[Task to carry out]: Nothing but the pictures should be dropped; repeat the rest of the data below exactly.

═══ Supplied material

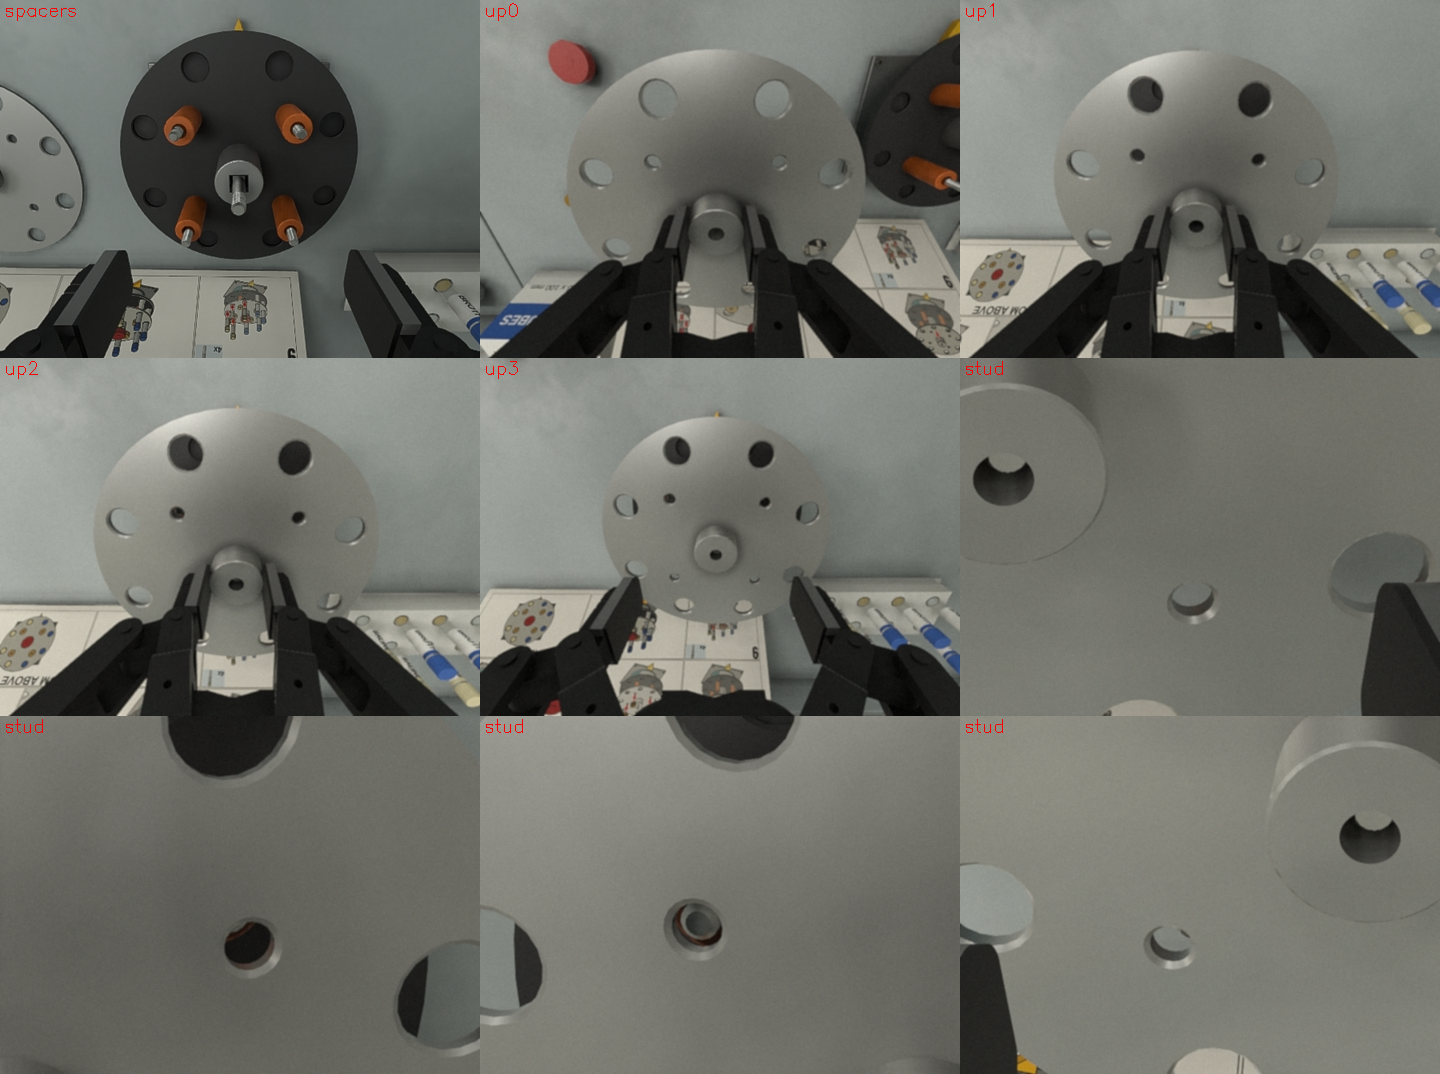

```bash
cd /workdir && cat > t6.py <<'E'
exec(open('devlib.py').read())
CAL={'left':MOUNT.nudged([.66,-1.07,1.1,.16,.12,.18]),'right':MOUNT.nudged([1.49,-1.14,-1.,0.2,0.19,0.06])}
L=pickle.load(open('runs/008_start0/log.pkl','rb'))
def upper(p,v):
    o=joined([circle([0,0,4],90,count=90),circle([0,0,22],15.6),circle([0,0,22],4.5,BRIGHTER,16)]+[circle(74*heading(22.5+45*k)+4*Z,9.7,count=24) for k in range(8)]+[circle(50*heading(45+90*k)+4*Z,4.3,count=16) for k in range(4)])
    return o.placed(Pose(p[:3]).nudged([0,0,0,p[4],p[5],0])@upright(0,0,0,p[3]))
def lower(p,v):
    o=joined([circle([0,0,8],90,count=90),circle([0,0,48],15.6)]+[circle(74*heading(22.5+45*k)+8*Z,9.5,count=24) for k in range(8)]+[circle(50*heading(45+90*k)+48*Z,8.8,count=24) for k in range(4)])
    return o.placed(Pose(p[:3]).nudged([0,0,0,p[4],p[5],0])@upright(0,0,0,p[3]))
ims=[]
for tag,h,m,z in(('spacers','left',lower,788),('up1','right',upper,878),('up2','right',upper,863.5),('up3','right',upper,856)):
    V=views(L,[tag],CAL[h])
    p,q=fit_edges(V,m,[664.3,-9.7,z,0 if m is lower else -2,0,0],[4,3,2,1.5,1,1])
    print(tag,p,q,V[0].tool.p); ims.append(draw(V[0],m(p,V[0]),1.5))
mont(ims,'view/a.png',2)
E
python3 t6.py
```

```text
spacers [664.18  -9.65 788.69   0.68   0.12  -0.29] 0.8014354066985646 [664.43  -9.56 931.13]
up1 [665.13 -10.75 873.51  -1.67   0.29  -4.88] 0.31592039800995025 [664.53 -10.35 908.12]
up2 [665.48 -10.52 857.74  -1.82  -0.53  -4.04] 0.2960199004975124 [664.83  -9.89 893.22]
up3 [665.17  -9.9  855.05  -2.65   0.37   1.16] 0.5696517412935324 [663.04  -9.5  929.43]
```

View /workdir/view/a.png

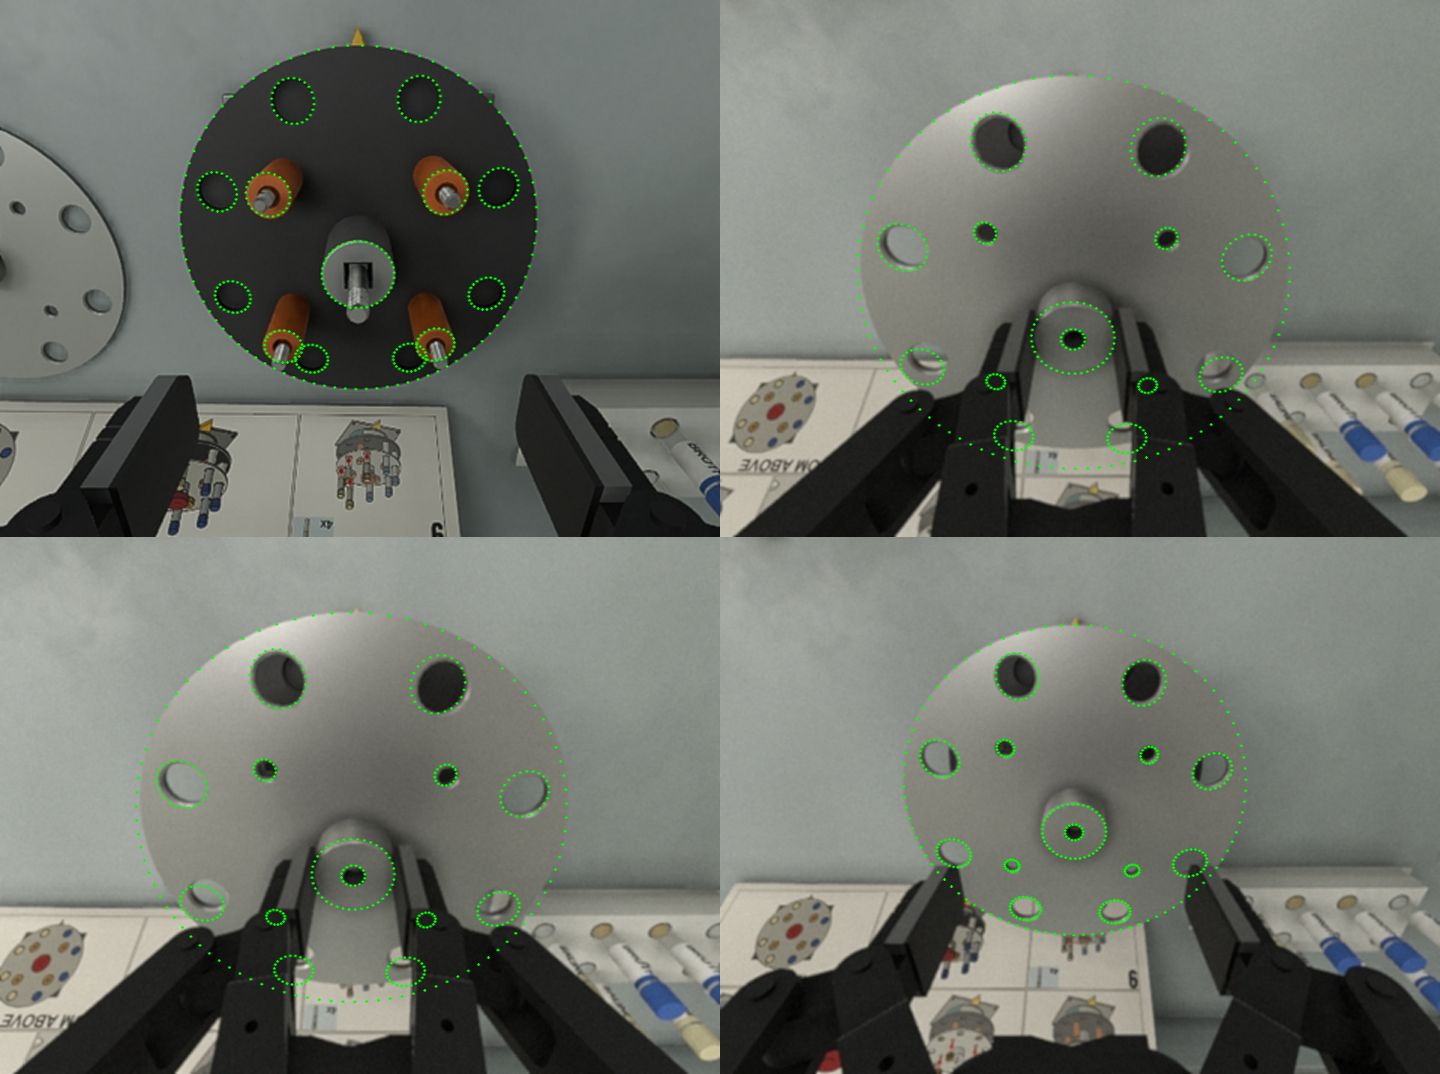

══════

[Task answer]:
```bash
cd /workdir && cat > t6.py <<'E'
exec(open('devlib.py').read())
CAL={'left':MOUNT.nudged([.66,-1.07,1.1,.16,.12,.18]),'right':MOUNT.nudged([1.49,-1.14,-1.,0.2,0.19,0.06])}
L=pickle.load(open('runs/008_start0/log.pkl','rb'))
def upper(p,v):
    o=joined([circle([0,0,4],90,count=90),circle([0,0,22],15.6),circle([0,0,22],4.5,BRIGHTER,16)]+[circle(74*heading(22.5+45*k)+4*Z,9.7,count=24) for k in range(8)]+[circle(50*heading(45+90*k)+4*Z,4.3,count=16) for k in range(4)])
    return o.placed(Pose(p[:3]).nudged([0,0,0,p[4],p[5],0])@upright(0,0,0,p[3]))
def lower(p,v):
    o=joined([circle([0,0,8],90,count=90),circle([0,0,48],15.6)]+[circle(74*heading(22.5+45*k)+8*Z,9.5,count=24) for k in range(8)]+[circle(50*heading(45+90*k)+48*Z,8.8,count=24) for k in range(4)])
    return o.placed(Pose(p[:3]).nudged([0,0,0,p[4],p[5],0])@upright(0,0,0,p[3]))
ims=[]
for tag,h,m,z in(('spacers','left',lower,788),('up1','right',upper,878),('up2','right',upper,863.5),('up3','right',upper,856)):
    V=views(L,[tag],CAL[h])
    p,q=fit_edges(V,m,[664.3,-9.7,z,0 if m is lower else -2,0,0],[4,3,2,1.5,1,1])
    print(tag,p,q,V[0].tool.p); ims.append(draw(V[0],m(p,V[0]),1.5))
mont(ims,'view/a.png',2)
E
python3 t6.py
```

```text
spacers [664.18  -9.65 788.69   0.68   0.12  -0.29] 0.8014354066985646 [664.43  -9.56 931.13]
up1 [665.13 -10.75 873.51  -1.67   0.29  -4.88] 0.31592039800995025 [664.53 -10.35 908.12]
up2 [665.48 -10.52 857.74  -1.82  -0.53  -4.04] 0.2960199004975124 [664.83  -9.89 893.22]
up3 [665.17  -9.9  855.05  -2.65   0.37   1.16] 0.5696517412935324 [663.04  -9.5  929.43]
```

View /workdir/view/a.png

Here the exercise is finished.